In the automotive vertical, we witness how the intricate design chain’s consumer-facing tier, the OEMs, are now considering their internal silicon design like Tesla did. Their resulting system on a chip (SoC) includes two AI processor cores and achieves a maximum performance of 144 TOPS at 72W (2 TOPS/W). The next generation of SoCs will probably target a couple of hundred TOPS with an even better TOPS/W ratio.
And similar shifts are happening in healthcare. I, for one, just got up because my step-tracker reminded me that I sat too long while writing this. Besides this gamification of health aspects, everything around my health has mostly gone digital. Other application domains are undergoing similar shifts, like the industrial internet of things (IIoT) and cyber-physical systems transforming how products are built and maintained.
Looking forward, we have to realize that the shift in most of these industries has just begun and will unfold over years to come. It is hard to predict winners and losers, only that changes will be significant. As I look back on my shelf and smile that I kept my Palm Pilot, a Blackberry, and my Ericsson GH337 phone—all of which seemed like ground-breaking technology at the time—I am looking forward to the new, exciting, hyper-scaled inventions to come. All of them will need to leverage the latest process technologies, combined with the latest EDA and computational software tools to implement them.
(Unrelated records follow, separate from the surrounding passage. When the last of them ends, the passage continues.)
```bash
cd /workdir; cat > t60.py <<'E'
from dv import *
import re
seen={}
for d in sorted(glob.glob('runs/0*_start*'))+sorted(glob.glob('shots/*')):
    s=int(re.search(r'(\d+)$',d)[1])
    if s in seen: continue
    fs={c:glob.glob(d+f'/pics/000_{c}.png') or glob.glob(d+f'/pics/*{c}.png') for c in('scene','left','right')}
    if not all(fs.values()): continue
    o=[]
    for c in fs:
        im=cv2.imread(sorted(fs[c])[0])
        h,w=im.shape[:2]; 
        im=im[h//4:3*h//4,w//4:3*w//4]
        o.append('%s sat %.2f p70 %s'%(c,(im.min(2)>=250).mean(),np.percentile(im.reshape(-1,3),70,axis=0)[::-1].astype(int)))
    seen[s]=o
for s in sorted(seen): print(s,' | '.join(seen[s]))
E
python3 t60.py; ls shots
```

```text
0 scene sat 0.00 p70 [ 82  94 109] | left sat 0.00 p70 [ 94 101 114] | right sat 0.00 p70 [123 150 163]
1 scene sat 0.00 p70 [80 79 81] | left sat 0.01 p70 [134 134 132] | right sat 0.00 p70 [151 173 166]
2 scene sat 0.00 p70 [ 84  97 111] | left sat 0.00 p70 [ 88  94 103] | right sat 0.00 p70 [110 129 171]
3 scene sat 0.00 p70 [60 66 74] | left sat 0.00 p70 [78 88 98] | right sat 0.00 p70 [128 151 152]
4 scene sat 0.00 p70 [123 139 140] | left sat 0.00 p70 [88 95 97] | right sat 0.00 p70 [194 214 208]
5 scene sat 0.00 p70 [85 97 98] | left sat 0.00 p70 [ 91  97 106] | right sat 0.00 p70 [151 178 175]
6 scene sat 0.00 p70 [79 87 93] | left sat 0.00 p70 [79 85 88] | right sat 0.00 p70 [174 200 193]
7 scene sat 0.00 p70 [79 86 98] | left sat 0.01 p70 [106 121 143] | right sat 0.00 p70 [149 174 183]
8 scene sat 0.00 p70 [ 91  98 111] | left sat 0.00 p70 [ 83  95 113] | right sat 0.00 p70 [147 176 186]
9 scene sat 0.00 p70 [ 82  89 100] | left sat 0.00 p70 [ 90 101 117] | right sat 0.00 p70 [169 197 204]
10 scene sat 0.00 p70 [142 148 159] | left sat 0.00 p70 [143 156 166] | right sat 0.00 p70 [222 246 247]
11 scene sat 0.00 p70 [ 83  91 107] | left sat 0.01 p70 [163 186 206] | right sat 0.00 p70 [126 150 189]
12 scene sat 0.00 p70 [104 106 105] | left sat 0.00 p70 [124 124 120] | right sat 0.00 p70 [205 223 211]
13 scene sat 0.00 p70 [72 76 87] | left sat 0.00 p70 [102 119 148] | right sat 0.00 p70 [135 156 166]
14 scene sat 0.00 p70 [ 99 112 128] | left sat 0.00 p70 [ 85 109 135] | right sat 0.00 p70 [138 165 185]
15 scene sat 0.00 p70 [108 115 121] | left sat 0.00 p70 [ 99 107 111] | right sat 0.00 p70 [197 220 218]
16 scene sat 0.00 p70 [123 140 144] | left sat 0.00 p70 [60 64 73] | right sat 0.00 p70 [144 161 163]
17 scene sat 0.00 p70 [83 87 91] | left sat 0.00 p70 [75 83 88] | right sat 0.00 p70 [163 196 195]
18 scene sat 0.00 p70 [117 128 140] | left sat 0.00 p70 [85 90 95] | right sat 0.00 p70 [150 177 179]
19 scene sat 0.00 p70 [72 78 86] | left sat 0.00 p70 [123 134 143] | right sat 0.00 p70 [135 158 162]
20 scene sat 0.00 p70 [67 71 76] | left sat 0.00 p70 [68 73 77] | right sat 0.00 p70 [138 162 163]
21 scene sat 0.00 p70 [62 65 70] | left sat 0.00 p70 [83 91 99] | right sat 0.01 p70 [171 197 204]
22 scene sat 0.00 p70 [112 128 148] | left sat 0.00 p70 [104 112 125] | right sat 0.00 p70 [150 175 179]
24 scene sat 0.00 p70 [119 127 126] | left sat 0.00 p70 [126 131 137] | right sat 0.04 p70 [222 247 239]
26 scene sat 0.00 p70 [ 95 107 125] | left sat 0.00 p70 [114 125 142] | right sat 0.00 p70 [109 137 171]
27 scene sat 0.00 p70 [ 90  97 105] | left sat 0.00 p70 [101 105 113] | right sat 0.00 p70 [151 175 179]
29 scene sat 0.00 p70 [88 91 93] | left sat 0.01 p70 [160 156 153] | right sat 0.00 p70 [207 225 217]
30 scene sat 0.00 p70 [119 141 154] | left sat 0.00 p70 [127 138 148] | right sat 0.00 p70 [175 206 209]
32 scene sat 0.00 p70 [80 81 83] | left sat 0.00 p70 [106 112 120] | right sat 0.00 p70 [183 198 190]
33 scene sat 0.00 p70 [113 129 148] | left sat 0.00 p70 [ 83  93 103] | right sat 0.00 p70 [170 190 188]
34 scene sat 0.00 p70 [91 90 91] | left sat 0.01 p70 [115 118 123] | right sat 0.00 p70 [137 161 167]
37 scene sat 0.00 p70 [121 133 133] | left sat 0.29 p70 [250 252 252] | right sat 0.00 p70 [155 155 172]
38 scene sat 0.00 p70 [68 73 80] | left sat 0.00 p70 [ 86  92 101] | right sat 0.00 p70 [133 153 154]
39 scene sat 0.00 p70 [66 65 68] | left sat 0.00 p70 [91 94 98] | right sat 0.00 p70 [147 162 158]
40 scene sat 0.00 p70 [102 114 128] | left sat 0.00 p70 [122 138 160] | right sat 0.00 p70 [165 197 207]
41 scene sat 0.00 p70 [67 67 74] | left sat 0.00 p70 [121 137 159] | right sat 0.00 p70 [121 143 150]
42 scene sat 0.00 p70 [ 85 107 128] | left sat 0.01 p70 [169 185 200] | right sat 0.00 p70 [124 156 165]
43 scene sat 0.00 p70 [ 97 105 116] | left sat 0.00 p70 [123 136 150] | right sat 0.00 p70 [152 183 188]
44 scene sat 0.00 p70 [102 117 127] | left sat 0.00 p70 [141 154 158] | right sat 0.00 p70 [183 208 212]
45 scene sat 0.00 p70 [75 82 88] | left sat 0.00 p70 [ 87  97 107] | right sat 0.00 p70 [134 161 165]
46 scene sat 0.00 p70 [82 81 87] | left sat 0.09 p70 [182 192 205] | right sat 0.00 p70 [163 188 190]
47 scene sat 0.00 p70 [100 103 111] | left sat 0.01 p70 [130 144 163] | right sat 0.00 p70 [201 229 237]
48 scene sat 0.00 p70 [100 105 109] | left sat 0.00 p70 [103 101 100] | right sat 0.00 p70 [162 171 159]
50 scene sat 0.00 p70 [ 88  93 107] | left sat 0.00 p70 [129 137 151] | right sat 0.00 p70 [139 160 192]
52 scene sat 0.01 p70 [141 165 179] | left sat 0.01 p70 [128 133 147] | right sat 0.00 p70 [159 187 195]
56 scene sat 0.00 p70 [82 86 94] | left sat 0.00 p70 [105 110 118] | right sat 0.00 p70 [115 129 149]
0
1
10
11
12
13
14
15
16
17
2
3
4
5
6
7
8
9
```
Combining the estimates of various analysts like CIMData and Omdia, we are looking at forecasts for 2024 of an EDA and IP market of about $12B, which is part of a PLM/computational software market of almost $70B, enabling more than $530B of semiconductors and $2.8T of electronics. The electronics future looks bright.
Here’s to the next 20 years!
I hope your holidays are happy. But even more, I hope you stay safe and healthy in 2021.